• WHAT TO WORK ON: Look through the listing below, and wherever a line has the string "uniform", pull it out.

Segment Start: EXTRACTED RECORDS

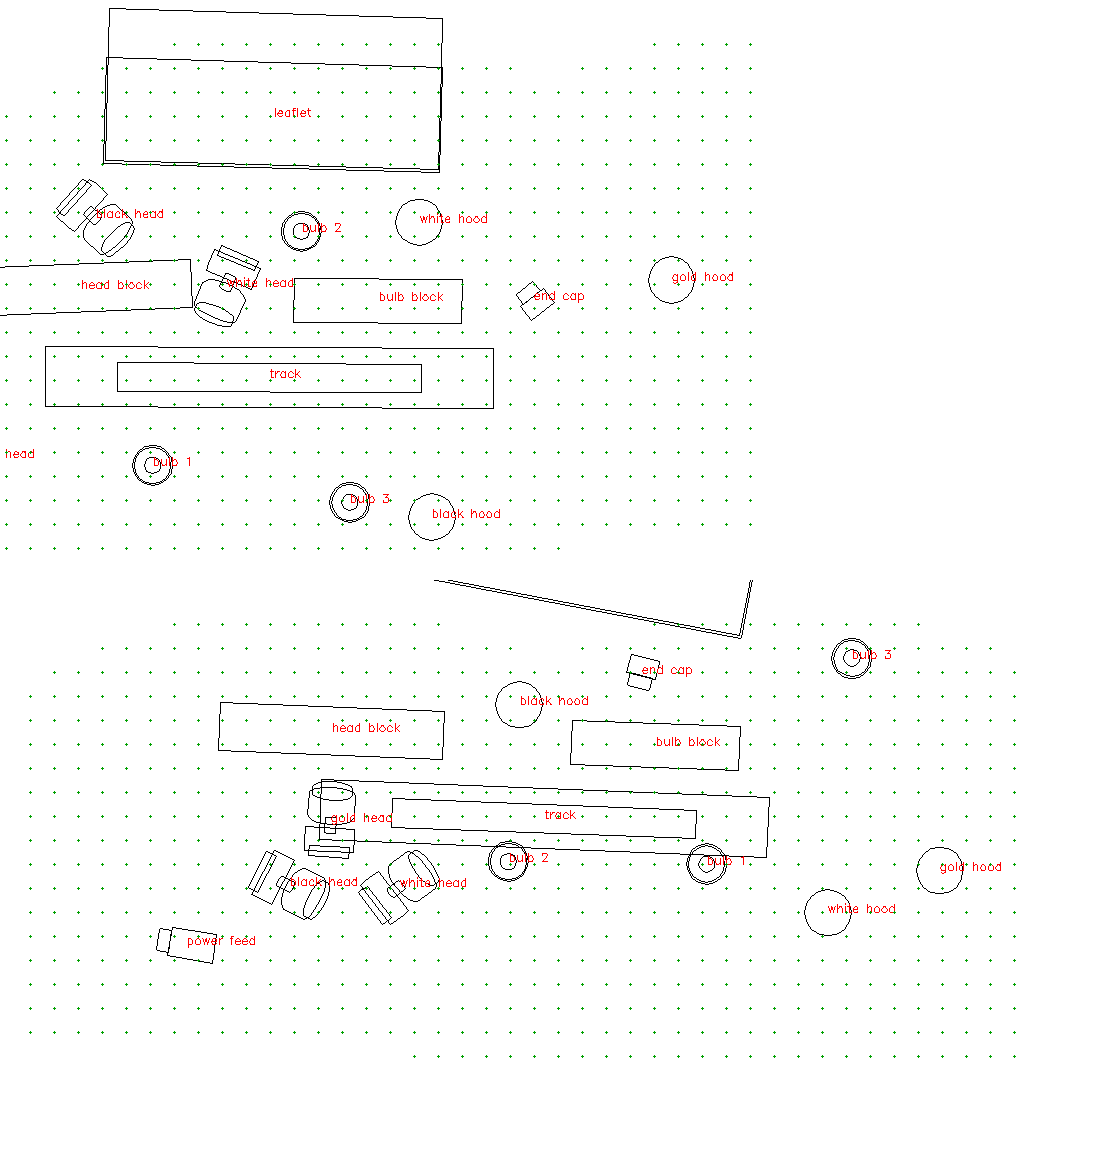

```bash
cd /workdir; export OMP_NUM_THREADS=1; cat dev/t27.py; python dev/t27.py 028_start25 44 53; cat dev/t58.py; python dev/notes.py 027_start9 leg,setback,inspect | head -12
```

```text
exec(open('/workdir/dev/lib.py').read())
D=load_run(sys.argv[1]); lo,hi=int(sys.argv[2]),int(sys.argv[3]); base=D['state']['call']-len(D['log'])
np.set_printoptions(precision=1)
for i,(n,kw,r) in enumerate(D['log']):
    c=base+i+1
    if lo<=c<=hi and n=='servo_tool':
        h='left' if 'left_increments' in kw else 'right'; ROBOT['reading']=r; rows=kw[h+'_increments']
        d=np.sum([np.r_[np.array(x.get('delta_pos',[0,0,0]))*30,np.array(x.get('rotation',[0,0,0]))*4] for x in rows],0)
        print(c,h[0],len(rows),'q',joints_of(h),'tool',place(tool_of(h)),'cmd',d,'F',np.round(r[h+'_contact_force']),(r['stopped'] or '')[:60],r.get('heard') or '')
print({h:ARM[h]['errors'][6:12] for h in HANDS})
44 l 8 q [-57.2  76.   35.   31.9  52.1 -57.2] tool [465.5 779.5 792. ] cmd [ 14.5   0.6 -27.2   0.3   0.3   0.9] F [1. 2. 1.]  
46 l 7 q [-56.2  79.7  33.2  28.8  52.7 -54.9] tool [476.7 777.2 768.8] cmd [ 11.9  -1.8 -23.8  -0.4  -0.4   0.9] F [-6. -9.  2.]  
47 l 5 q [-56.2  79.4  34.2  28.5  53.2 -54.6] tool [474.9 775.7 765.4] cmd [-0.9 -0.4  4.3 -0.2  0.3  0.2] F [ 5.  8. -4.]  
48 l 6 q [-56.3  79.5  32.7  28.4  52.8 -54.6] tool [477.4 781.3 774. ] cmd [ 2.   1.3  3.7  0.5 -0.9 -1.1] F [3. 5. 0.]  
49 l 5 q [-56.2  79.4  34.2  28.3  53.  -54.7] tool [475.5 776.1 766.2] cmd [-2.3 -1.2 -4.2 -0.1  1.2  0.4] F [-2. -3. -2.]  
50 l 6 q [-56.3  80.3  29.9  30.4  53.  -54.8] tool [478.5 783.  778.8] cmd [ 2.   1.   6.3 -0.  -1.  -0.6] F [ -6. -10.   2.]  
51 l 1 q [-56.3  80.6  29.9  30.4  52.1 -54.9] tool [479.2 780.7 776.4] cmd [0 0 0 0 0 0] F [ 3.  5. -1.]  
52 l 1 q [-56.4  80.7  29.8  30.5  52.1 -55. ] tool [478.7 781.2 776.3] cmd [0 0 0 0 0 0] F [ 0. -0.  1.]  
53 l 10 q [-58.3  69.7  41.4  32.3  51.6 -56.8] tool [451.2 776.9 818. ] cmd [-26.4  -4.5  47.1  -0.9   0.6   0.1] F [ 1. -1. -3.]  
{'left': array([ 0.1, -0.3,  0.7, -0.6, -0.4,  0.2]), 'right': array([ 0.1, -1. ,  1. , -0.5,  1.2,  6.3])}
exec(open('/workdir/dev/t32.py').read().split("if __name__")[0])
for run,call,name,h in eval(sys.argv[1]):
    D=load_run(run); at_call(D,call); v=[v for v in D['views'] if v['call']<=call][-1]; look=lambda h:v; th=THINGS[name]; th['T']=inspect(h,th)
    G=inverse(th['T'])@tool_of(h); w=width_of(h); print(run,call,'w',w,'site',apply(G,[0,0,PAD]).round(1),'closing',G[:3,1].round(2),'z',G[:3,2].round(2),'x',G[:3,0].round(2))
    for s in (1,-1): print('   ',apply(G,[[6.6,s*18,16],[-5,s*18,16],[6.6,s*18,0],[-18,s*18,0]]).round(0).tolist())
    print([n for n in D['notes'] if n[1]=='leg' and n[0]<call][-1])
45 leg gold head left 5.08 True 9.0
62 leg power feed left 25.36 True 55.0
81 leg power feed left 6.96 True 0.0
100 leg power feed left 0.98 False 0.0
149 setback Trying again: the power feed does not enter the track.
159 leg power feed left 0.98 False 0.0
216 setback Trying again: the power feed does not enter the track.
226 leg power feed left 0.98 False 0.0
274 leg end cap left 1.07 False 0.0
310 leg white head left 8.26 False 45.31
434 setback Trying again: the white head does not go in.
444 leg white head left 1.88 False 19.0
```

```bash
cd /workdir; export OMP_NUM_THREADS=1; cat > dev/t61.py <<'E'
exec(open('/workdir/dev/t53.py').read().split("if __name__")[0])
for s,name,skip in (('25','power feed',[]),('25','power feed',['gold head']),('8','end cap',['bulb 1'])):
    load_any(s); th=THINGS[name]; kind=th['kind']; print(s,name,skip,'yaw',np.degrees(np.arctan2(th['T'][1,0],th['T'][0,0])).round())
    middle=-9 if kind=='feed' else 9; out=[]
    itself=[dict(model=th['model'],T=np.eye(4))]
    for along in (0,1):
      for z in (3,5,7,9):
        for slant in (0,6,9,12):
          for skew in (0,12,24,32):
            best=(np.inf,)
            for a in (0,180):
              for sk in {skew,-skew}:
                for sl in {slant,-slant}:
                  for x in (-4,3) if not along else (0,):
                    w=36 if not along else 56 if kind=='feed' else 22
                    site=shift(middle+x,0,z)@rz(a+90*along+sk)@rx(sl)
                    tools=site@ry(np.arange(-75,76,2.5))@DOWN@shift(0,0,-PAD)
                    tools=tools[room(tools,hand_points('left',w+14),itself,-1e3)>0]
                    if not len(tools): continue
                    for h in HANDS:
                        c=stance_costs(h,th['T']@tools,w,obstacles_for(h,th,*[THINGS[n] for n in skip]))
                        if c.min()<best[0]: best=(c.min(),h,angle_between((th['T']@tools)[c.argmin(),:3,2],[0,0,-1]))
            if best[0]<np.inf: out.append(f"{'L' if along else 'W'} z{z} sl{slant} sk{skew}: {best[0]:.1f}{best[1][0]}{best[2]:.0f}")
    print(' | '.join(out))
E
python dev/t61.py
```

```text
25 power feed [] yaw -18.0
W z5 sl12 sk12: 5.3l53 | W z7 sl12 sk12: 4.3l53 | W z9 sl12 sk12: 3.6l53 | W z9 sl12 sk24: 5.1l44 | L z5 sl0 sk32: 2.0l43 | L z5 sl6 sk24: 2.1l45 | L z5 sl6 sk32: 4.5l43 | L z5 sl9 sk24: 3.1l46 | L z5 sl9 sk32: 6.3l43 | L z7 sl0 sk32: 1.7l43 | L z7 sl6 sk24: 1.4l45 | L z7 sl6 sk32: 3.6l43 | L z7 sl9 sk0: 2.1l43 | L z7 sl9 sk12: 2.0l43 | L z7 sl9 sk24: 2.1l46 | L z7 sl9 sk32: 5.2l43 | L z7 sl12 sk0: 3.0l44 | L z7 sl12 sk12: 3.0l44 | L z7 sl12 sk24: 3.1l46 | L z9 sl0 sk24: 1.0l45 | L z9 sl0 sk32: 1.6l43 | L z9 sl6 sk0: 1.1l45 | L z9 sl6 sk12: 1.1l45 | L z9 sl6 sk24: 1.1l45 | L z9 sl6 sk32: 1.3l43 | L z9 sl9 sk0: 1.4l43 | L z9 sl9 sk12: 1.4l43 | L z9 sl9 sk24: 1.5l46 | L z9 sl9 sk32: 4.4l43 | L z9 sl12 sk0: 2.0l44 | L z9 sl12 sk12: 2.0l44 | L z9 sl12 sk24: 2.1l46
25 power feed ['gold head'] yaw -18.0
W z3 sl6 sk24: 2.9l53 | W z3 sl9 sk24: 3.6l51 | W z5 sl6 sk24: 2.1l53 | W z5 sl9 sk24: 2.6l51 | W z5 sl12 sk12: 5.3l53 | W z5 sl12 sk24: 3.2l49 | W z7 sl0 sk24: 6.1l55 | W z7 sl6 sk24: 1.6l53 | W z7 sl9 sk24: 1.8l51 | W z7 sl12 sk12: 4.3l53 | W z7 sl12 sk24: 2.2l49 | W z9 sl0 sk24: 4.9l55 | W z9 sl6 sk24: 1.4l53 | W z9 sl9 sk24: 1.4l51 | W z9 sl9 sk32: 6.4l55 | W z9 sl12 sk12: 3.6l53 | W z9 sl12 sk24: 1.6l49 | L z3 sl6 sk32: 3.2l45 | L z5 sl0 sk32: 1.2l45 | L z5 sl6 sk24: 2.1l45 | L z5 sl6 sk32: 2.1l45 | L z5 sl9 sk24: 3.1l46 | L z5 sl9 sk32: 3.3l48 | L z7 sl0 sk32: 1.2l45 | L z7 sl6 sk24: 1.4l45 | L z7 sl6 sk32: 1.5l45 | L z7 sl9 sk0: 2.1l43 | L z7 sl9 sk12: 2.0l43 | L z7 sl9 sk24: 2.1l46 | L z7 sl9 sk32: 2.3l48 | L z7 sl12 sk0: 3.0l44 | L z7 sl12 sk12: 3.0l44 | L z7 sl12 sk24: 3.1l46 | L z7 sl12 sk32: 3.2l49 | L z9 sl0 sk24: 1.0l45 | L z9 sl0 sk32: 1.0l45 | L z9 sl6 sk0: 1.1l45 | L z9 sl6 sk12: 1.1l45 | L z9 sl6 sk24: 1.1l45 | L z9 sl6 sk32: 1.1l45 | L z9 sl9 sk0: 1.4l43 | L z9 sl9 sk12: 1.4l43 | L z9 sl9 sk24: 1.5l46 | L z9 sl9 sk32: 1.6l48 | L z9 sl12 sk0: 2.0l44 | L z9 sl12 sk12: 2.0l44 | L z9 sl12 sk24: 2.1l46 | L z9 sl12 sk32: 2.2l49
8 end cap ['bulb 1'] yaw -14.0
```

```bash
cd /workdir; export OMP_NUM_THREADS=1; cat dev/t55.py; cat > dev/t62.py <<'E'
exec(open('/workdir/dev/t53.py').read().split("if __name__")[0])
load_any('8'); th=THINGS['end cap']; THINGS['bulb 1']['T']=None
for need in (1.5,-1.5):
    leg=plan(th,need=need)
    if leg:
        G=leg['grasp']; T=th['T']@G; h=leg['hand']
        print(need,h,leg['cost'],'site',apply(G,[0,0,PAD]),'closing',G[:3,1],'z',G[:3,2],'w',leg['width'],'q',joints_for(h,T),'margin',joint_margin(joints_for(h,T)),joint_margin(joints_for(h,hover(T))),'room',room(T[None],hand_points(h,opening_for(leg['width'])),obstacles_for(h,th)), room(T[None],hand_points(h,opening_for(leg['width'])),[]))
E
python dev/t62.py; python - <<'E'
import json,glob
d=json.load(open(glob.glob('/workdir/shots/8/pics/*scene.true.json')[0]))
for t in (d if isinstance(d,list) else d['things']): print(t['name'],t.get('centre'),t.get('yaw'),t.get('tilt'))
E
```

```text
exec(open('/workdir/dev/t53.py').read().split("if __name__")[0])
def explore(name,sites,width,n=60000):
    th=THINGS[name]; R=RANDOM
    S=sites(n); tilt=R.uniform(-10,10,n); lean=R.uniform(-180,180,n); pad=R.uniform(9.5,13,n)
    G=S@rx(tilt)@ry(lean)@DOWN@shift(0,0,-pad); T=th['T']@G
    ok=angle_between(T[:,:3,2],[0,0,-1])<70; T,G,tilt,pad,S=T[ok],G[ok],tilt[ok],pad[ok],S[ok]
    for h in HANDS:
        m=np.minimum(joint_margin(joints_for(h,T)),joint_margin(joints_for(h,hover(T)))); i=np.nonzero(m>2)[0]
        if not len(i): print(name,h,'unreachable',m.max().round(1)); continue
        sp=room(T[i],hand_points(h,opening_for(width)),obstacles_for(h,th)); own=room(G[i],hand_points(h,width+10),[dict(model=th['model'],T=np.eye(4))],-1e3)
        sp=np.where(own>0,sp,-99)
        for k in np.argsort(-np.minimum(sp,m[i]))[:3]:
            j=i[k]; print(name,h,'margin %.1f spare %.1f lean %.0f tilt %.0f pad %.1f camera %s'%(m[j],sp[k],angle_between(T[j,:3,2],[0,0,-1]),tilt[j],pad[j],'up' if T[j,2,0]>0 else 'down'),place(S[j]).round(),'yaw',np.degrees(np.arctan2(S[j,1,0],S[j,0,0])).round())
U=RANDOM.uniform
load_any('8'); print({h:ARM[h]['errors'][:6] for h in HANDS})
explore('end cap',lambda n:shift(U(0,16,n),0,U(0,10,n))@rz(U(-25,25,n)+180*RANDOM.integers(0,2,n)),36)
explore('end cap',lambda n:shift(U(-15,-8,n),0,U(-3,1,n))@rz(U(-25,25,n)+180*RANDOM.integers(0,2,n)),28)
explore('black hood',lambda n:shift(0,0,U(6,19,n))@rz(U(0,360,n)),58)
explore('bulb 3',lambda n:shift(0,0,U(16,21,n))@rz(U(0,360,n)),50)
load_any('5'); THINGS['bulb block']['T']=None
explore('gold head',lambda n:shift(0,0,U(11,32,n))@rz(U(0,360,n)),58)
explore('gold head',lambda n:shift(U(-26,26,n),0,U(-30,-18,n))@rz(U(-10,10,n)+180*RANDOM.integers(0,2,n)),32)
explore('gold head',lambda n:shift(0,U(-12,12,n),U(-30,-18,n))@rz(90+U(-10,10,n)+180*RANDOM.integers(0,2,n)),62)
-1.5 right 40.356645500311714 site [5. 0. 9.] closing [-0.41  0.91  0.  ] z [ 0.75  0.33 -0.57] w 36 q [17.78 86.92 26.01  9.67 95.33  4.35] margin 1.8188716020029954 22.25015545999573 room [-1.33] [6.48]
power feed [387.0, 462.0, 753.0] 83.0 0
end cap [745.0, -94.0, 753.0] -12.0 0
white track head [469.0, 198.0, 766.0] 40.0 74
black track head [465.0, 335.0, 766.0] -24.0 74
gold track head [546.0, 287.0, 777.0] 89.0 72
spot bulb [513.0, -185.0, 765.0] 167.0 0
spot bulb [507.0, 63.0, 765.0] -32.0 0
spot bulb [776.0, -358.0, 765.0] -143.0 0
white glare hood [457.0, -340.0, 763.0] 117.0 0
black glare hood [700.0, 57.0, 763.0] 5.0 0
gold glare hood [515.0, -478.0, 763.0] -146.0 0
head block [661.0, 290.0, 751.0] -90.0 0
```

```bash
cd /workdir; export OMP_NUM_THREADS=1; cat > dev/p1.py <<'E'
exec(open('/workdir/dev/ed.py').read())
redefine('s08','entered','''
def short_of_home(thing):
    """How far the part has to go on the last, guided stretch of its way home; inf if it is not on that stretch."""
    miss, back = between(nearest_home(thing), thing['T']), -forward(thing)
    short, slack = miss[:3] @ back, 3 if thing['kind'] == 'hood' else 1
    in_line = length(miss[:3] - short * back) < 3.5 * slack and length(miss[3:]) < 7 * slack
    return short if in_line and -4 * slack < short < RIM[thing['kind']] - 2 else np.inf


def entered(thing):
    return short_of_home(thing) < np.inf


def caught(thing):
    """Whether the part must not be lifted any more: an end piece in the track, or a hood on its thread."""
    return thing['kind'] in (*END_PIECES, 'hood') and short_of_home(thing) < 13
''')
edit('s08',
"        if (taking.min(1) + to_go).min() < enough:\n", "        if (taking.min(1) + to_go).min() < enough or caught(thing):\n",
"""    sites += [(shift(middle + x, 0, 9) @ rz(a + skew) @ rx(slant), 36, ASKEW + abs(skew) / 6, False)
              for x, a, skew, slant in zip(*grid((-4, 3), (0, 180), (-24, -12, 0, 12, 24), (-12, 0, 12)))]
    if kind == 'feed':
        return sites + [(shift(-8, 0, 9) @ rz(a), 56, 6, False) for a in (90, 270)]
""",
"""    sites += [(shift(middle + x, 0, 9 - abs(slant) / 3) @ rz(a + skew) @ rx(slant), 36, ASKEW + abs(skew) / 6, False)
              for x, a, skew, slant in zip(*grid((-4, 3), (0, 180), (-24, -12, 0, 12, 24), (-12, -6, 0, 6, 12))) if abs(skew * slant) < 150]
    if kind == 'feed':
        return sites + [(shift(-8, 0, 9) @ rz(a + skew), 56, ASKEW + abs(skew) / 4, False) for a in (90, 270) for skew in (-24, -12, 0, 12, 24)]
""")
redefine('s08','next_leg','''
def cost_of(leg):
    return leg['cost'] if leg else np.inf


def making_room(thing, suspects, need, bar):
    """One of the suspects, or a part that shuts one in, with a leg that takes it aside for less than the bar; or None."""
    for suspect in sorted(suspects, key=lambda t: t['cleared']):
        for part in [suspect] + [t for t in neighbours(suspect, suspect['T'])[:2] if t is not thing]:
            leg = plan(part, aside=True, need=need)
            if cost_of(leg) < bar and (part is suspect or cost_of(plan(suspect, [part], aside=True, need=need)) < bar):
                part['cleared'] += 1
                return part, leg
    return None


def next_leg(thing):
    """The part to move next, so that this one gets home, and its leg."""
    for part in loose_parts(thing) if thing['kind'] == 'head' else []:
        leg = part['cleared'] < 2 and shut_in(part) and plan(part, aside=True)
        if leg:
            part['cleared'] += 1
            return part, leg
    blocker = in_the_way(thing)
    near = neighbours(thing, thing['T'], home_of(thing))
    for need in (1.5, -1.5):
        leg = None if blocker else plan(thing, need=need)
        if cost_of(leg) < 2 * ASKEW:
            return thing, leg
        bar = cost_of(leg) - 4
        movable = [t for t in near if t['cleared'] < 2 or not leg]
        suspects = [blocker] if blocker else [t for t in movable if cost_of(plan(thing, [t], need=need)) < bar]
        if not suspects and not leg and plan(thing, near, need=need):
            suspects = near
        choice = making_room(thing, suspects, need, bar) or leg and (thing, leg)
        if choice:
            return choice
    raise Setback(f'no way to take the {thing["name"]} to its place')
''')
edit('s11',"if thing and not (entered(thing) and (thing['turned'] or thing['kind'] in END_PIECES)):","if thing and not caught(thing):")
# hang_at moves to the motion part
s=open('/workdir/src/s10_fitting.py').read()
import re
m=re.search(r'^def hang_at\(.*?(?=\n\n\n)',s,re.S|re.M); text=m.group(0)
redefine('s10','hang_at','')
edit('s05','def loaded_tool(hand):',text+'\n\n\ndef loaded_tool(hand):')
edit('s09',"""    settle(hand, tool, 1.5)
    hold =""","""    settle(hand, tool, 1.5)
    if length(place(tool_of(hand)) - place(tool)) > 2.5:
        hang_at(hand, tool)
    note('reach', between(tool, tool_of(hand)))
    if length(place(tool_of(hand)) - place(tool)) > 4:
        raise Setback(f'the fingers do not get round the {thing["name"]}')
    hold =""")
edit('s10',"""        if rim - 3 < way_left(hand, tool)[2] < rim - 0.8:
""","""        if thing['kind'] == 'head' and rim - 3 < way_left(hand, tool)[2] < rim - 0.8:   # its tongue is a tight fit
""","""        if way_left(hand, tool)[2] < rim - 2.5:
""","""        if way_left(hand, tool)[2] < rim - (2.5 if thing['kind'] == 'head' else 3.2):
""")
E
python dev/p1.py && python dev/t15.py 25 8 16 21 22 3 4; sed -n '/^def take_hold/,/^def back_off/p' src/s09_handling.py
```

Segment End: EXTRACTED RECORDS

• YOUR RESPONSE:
    S=sites(n); tilt=R.uniform(-10,10,n); lean=R.uniform(-180,180,n); pad=R.uniform(9.5,13,n)
U=RANDOM.uniform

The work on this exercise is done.